2. Write a list of pros and cons about your girlfriend, indicating that you are trying to decide whether or not to break up with her. Leave this list out, ‘accidentally’ in a place where your girlfriend will find it. Under the column Pros put your g/f’s physical assets such as breasts, legs and ass. For Cons, think for a few moments of the one thing that your g/f wants most, then point out how she will not achieve it.

For example, if she wants children, write: Cons: Will not be a good mother

If desperate to go into health care, write Cons: Not stable/patient enough to be in health care.

If she wants to be a lawyer/novelist/painter, writer, write Cons: Will never do much; will never be a notable lawyer,novelist/painter

3. Fail to protect your partner when called upon to do so. Example: If someone is aggressively pushing the back of your partner’s seat in a movie theater, and your girlfriend wants to move seats, give her a look of derision and say “No.”
Example: If your girlfriend says a man is bothering her, or even following her, and seems frightened, tell her she is imagining things. Say “Who would follow you?”

4. Dating for some months and tired of it? Show up at a spot where your girlfriend will likely be while you are holding hands with somebody else. When your girlfriend complains, tell her, with some desperation, “But she’s my wife.”

5. Think back over your courtship with your girlfriend, Say to your girlfriend, for example, “remember how I first gave you that novel I thought you’d like, as a surprise? Remember when I started showing up at your office with those gifts and little things you liked? Remember how I started calling occasionally just to say hi? You do? Well, see, that is My Method. That is what I do with everyone. I’m sorry.”

6. Divorced with children? New girlfriend been helping out at the house when you had custody, cooking for them, reading to them, playing games with them? Look around the house once the children have gone. Say to you g/f “I’ve noticed that you’ve been leaving things here, your things, here and there like a dog pissing.”

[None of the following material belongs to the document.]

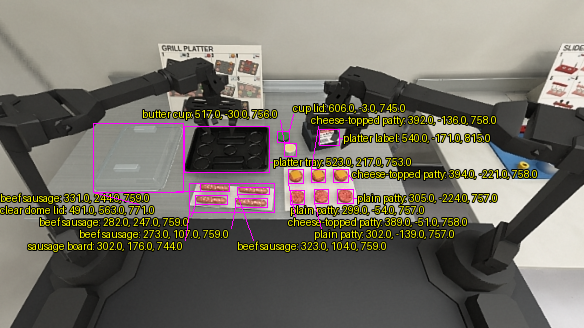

7. Breakup not quite solid? Suggest to your g/f that you either break up completely or make a new start. Suggest a possible meeting in your favorite spot in Central Park or on the Brooklyn Bridge, at sunset or sunrise or on a special day. Be very specific about the time and place. Encourage your girlfriend that you think this romantic and exciting – and that if you both want to get back together, you will meet there together at the spot. If you don’t, well neither of you will show up. Make it somewhat evident that this is a test for her, and that you, gleefully, happily, pretty much obviously from your enthusiasm, are all in. Then don’t show up.

8. Just slightly uncomfortable? Need to get out for no good reason? Try the gentle approach. Say that your girlfriend is so good, so kind so beautiful. Worry that you will hurt her. Let her know in exactly what way this hurting could be.

9. Have power? Have the power to give your girlfriend a huge life, rise, jump up in the world – a job, a book contract, an introduction that would change her life? Consider doing this. Tell your girlfriend how much she deserves it. Then at the last minute, pull out. Should the girlfriend call again say, “I’m surprised to hear from you.”